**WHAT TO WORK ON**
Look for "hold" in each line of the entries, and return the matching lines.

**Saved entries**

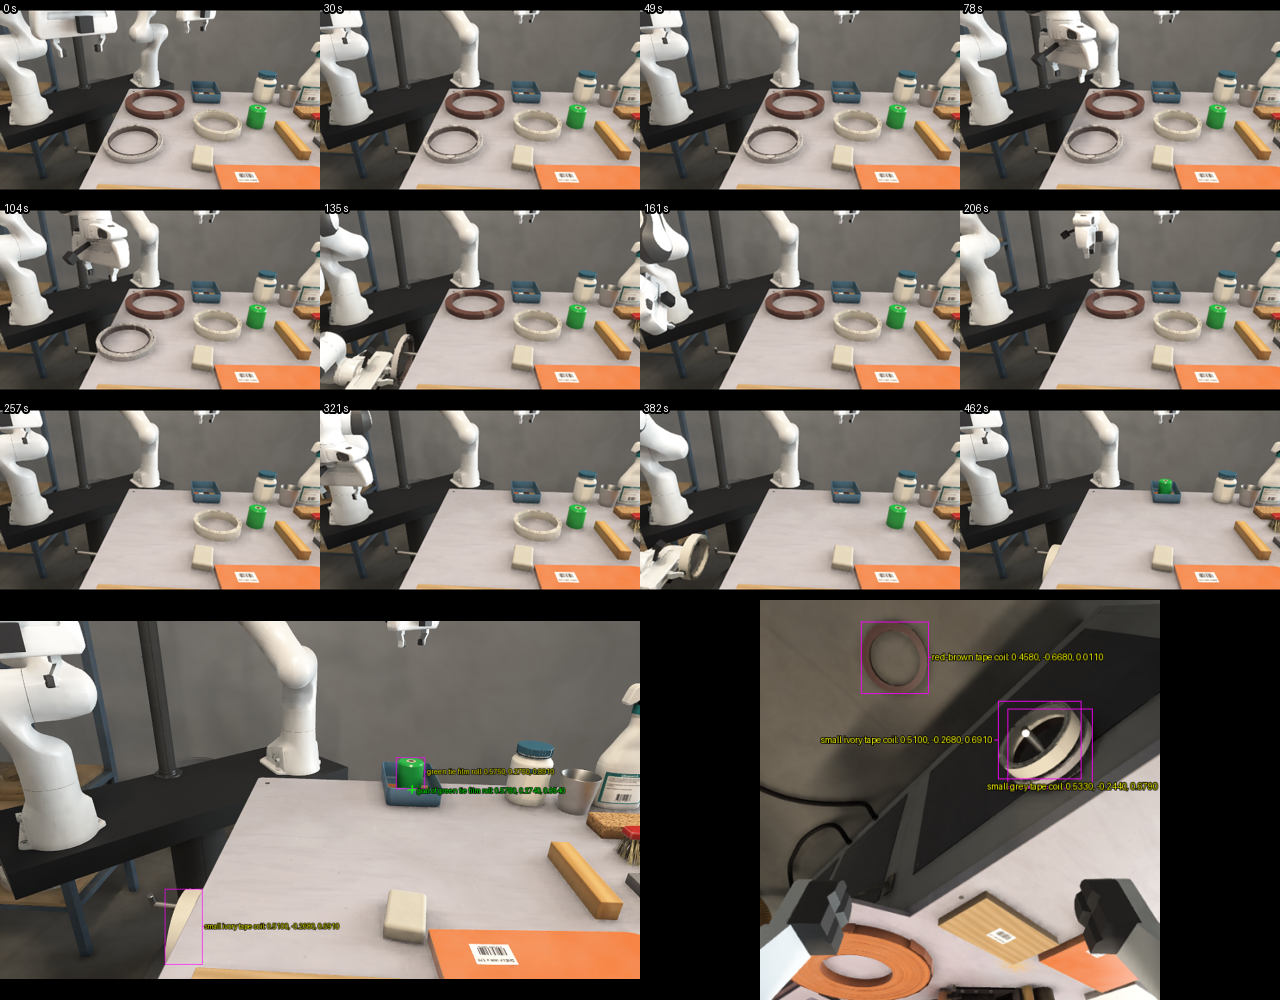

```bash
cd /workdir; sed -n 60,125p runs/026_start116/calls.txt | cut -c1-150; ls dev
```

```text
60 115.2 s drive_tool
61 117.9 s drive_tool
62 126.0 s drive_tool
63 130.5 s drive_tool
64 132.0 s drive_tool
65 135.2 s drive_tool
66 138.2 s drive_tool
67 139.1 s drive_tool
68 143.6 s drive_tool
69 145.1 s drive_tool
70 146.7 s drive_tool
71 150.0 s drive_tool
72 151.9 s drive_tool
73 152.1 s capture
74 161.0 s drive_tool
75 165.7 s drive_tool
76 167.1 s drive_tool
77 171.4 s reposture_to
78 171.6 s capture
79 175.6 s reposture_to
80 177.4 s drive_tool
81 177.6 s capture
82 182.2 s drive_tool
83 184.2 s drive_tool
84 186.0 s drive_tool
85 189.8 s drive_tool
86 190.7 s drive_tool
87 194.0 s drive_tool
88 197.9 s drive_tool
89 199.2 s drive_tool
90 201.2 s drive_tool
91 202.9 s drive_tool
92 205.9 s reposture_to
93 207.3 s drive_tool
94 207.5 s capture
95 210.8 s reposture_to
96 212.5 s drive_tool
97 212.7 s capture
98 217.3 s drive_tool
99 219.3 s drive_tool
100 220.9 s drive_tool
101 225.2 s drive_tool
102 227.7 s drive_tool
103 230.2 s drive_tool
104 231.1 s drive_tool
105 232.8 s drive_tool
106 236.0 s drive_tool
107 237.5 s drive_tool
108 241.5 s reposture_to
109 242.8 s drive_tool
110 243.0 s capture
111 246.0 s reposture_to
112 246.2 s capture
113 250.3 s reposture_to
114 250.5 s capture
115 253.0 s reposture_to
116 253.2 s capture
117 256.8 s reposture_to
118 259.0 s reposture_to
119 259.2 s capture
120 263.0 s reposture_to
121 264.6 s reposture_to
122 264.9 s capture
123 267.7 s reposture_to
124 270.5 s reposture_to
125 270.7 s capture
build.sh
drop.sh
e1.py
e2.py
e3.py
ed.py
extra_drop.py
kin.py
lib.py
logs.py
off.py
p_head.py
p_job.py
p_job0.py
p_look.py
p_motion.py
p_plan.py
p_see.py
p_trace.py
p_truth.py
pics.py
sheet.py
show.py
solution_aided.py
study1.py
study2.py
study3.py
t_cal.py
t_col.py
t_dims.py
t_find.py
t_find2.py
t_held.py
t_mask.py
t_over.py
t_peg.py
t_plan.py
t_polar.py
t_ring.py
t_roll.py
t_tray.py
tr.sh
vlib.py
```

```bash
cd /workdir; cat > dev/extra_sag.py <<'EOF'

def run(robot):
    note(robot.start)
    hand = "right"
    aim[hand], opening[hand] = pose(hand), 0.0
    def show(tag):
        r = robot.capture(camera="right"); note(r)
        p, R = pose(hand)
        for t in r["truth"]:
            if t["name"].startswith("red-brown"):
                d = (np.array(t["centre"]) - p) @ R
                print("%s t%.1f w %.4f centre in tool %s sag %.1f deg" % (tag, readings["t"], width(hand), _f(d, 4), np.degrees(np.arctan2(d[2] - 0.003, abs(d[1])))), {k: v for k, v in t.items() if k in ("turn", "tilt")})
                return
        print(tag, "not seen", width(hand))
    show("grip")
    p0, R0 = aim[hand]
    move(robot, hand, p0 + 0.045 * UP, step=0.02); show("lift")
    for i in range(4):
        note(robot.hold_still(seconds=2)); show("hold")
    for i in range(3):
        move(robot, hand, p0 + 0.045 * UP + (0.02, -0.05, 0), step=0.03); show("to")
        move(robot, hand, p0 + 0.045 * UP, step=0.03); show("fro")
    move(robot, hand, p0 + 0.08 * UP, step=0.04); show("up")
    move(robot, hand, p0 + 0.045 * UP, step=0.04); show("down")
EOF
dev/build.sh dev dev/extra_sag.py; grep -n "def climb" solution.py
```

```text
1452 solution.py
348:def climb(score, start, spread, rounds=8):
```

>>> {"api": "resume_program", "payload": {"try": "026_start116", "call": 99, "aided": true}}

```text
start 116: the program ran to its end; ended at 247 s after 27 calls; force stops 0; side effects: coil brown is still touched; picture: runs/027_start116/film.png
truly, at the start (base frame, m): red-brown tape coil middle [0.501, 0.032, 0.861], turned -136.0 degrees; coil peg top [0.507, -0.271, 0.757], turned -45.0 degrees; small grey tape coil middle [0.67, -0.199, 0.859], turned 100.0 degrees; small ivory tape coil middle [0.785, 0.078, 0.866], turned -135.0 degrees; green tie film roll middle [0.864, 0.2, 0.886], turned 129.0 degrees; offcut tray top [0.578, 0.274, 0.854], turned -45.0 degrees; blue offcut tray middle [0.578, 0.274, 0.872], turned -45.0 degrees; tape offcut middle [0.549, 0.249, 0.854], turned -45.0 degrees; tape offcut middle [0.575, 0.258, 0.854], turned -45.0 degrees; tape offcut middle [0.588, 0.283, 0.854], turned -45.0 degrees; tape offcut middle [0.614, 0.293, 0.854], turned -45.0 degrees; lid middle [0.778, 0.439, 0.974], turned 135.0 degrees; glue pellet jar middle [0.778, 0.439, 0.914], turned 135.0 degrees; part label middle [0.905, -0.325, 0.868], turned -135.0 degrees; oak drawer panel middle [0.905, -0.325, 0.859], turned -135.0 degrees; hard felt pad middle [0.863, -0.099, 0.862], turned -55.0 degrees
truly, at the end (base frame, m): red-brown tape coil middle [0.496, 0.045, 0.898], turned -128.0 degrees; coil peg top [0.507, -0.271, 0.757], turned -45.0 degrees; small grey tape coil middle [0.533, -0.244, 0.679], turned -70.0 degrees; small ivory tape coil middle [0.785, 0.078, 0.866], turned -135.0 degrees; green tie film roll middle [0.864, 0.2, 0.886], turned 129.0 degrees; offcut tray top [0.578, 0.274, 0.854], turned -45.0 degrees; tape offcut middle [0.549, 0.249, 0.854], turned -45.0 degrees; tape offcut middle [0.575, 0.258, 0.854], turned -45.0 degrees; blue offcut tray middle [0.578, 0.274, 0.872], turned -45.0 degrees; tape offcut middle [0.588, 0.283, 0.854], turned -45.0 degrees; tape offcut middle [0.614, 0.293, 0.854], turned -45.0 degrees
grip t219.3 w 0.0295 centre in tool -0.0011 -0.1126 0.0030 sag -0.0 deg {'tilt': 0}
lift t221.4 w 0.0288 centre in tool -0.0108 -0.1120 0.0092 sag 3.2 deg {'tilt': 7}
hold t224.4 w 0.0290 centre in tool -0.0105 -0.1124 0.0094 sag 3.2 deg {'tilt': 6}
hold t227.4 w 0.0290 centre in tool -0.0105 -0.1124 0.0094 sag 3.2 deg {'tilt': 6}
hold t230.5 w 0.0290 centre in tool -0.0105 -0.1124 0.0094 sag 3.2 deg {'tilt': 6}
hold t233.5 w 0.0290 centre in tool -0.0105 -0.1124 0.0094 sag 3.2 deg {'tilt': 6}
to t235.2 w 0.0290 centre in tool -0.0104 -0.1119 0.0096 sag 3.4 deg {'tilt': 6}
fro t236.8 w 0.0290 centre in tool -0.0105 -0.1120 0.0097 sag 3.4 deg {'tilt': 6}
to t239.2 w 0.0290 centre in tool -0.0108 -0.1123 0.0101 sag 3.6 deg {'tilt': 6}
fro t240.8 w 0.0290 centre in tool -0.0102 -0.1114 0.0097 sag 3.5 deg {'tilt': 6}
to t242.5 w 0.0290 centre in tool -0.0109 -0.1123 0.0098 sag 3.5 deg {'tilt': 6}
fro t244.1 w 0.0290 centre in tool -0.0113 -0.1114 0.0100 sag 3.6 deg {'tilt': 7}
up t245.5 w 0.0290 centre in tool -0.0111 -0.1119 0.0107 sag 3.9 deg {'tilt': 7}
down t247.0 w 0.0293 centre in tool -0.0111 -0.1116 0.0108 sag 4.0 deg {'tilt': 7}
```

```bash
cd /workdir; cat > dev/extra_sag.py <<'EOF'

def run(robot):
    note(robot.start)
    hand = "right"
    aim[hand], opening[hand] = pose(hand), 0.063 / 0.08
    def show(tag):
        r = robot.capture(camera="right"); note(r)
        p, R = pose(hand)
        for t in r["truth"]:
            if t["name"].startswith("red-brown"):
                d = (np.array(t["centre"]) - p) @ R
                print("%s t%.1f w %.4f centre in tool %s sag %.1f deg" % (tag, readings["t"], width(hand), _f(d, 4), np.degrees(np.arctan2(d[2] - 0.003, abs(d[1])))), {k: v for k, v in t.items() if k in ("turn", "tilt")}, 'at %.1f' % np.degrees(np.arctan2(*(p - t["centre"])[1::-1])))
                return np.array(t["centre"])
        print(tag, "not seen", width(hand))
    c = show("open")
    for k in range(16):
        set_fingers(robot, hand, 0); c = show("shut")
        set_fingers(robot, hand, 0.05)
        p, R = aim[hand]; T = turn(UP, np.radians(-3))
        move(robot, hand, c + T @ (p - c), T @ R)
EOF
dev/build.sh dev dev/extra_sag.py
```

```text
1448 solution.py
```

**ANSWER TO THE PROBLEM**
        note(robot.hold_still(seconds=2)); show("hold")
hold t224.4 w 0.0290 centre in tool -0.0105 -0.1124 0.0094 sag 3.2 deg {'tilt': 6}
hold t227.4 w 0.0290 centre in tool -0.0105 -0.1124 0.0094 sag 3.2 deg {'tilt': 6}
hold t230.5 w 0.0290 centre in tool -0.0105 -0.1124 0.0094 sag 3.2 deg {'tilt': 6}
hold t233.5 w 0.0290 centre in tool -0.0105 -0.1124 0.0094 sag 3.2 deg {'tilt': 6}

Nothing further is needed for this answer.